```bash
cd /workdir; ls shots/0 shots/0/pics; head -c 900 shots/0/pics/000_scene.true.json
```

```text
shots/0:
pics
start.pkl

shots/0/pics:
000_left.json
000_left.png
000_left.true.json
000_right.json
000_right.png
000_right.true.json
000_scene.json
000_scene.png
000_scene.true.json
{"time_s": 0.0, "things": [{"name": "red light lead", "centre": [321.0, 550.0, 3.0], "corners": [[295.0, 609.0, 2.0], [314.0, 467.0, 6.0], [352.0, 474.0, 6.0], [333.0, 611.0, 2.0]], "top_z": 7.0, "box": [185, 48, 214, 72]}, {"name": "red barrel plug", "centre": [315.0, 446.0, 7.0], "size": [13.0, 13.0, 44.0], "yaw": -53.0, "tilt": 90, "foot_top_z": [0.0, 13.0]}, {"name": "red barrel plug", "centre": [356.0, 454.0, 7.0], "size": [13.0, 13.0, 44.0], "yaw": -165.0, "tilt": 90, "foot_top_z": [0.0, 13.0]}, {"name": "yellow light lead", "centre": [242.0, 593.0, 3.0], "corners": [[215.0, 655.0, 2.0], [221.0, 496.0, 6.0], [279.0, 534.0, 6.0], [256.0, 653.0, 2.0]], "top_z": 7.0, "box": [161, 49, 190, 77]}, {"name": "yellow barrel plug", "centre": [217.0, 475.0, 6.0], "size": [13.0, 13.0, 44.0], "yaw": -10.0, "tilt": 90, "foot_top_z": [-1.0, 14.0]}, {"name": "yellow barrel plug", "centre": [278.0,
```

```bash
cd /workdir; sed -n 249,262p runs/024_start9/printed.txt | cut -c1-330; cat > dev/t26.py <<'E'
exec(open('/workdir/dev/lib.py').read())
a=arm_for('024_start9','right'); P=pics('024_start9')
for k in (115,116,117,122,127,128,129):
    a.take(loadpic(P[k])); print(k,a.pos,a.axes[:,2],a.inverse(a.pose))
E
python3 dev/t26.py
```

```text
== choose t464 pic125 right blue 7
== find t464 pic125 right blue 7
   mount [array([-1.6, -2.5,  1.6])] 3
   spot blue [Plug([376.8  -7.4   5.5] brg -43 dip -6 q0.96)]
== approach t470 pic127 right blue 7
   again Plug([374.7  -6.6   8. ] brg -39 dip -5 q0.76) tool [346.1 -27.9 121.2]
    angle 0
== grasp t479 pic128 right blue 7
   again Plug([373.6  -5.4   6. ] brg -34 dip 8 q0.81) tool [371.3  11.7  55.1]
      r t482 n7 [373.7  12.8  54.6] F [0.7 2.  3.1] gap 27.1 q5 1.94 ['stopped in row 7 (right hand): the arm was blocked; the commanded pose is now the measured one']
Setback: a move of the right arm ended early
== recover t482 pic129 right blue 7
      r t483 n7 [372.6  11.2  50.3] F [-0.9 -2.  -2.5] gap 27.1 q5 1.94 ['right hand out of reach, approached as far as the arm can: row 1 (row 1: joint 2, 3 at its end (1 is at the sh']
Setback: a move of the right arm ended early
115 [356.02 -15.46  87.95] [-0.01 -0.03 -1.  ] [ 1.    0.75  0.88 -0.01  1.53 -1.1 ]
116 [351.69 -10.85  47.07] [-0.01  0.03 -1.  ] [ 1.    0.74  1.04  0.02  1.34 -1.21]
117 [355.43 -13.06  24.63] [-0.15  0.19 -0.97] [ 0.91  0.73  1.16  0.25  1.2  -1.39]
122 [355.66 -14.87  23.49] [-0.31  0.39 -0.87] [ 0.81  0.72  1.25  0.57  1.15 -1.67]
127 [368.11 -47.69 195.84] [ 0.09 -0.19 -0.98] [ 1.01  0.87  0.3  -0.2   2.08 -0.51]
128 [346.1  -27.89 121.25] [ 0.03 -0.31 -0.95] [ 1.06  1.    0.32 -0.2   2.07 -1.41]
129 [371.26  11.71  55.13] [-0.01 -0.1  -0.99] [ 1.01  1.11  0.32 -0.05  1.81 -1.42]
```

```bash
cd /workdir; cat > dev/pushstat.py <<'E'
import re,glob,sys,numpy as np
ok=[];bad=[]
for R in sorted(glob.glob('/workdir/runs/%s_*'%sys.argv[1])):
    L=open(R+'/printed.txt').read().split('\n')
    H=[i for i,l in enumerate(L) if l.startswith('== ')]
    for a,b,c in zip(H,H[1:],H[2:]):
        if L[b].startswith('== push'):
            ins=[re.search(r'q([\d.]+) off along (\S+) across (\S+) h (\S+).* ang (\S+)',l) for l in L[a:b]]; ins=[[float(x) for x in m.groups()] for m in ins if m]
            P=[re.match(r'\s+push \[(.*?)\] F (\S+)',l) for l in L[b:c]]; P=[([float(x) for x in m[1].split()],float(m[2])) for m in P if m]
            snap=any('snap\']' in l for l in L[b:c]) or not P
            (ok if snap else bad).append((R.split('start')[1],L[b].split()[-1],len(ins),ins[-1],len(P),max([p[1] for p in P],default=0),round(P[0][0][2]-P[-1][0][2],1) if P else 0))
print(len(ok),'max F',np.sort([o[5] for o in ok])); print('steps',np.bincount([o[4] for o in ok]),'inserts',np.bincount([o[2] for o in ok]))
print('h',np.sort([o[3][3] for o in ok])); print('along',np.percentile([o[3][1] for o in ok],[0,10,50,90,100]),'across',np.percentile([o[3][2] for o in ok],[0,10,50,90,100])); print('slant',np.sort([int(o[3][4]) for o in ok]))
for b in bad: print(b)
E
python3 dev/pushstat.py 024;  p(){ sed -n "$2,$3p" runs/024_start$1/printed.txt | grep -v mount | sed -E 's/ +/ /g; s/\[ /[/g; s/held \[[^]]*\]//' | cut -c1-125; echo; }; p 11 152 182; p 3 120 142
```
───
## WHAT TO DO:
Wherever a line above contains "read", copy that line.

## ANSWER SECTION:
exec(open('/workdir/dev/lib.py').read())
    L=open(R+'/printed.txt').read().split('\n')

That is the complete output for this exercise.